Da Missione Salute (rivista camilliana della Provincia Italiana) Gennaio- Febbraio 2016
di Padre Leocir Pessini
According to the data of the World Health Organisation, every year more than 800,000 people take their own lives: this means that one suicide takes place every 40 seconds and every 30 seconds there is an attempted suicide. These are alarming statistics which leave us with a strong sense of consternation.

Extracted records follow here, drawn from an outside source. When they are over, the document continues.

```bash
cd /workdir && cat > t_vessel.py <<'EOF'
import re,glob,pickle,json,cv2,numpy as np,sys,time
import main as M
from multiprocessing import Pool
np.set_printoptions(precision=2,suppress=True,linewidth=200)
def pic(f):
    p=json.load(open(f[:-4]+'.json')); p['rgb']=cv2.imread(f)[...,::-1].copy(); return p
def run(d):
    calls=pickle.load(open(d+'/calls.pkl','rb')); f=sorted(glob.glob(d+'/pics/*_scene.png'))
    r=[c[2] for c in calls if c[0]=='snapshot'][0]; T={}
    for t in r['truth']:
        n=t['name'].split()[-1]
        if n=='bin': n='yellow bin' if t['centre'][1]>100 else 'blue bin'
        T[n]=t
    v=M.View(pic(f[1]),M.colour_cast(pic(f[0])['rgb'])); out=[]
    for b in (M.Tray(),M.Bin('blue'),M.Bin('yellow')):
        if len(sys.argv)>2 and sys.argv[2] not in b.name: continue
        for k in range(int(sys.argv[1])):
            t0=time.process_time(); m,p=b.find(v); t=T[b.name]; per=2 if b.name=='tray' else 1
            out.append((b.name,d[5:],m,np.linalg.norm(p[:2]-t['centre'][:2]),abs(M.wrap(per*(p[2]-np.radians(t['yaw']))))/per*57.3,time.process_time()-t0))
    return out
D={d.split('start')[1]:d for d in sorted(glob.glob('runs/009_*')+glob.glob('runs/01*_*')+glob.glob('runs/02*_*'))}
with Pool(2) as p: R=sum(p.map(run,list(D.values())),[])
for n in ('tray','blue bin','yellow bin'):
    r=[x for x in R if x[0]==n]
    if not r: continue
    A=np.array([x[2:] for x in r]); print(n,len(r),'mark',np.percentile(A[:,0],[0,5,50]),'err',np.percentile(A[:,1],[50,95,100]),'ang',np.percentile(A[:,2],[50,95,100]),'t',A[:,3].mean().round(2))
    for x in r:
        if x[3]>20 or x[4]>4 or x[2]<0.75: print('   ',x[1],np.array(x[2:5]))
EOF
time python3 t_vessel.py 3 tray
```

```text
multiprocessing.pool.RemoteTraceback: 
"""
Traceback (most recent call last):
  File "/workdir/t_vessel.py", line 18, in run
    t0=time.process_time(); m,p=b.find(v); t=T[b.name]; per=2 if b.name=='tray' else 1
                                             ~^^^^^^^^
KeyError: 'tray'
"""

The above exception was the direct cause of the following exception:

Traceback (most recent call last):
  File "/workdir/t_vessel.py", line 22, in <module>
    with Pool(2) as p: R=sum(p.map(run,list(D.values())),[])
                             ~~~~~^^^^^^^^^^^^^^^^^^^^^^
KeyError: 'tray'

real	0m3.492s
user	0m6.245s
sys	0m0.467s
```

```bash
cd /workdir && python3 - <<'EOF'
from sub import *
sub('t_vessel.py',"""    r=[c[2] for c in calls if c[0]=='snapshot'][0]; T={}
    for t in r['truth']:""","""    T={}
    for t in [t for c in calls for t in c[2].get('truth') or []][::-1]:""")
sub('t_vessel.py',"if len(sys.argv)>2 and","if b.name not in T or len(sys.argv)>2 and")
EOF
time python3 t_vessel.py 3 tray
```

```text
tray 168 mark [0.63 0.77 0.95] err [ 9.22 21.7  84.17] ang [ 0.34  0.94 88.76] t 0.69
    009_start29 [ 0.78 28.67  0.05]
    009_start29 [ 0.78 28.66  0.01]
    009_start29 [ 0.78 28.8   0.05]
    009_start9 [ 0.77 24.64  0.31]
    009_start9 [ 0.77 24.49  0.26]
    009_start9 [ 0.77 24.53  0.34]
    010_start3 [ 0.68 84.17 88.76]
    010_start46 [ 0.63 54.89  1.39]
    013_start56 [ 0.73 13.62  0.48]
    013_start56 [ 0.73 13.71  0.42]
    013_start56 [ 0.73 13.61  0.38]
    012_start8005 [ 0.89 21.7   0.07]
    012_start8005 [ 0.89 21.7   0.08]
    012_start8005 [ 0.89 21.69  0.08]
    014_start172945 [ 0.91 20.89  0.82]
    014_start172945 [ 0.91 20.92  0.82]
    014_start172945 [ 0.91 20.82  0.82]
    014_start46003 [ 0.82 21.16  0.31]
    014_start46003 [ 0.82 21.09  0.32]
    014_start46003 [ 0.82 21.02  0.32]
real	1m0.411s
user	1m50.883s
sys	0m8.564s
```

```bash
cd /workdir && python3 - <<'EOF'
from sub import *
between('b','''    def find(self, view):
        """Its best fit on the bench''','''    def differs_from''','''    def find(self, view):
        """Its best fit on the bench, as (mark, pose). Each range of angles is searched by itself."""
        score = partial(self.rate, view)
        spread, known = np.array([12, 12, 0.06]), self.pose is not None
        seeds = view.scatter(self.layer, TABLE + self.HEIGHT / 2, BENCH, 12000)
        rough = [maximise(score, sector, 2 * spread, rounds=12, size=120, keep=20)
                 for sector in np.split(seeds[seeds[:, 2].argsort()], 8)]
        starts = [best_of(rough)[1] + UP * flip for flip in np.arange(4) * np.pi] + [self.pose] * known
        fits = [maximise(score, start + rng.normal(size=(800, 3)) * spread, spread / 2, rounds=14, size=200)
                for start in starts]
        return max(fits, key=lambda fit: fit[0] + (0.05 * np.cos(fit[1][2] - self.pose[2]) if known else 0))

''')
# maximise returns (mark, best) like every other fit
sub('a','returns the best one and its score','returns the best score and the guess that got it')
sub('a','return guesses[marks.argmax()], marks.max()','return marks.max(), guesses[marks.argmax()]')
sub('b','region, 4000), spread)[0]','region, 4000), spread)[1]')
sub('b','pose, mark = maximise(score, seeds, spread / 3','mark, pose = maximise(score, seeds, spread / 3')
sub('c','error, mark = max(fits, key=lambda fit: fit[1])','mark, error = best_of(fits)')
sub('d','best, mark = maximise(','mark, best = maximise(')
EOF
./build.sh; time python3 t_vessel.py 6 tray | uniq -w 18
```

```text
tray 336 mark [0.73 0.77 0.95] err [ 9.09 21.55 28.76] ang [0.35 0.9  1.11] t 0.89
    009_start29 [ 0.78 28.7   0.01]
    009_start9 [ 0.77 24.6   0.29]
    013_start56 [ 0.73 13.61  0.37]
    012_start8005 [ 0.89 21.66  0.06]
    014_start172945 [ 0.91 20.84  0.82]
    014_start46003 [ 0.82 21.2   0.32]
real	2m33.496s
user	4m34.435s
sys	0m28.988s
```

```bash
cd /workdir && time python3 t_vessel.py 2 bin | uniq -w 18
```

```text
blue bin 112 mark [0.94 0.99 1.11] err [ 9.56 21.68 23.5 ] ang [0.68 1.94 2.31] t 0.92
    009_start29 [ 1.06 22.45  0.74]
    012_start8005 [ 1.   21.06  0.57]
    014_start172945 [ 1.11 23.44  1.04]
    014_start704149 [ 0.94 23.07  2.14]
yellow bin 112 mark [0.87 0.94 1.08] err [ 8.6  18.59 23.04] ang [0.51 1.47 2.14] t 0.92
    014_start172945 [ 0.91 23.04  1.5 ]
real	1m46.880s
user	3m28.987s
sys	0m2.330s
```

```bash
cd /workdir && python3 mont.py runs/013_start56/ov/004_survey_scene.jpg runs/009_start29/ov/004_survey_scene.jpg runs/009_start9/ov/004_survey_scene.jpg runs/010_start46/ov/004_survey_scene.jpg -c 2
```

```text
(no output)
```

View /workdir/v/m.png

In Italy, which is one of the counties where suicides are less frequent, according to the data of Istat for the year 2010, the number of deaths caused by suicide were 1,857, with 2,041 suicide attempts (Brazil is eighth on the list when it comes to the absolute number of suicides – in the year 2012, 11,821 deaths by suicide were recorded, of which 9,148 involved men and 22,632 women: about 30 every day). Suicide (deliberately taking one’s own life) is the tragic self-destruction imposed by a person on himself or herself. The consequences for families, friends and communities are terrible and the suffering lasts for a long time after the death of the person involved.
Because of the gravity of the fact of the exponential cases of suicide, in May 2013 the World Health Organisation (WGO), at its sixty-sixth general assembly, adopted for the first time in history a plan of action for mental health. The prevention of suicide is an integral part of this plan which seeks to reduce the suicide rate by at least 10% in the world by the year 2020.
The objective of this initiative of the WHO is ‘to give priority to the prevention of suicide on the global agenda for public health, in social policies, and to make people aware that suicide is a question of public health’.
There is no single explanation for why people commit suicide. Social, psychological, cultural or other factors can intervene to induce a person to engage in suicidal behaviour. In the case of suicides caused by mental disturbance, few of the people involved are led to ask for help. From this important information produced by the World Health Organisation, we can draw certain key messages. Suicide is the second cause of death in people between the ages of 15 and 29. There are in addition signs that lead one to deduce that for every adult who commits suicide, there are more than twenty suicide attempts.
Can one prevent suicide?
Suicides can be prevented. But in order to be able to provide effective answers, we have to adopt a strategy of prevention that involves many sectors. This strategy must seek to strengthen vigilance as well as the mental-health policies exist, and, in particular, centres that combat alcoholism.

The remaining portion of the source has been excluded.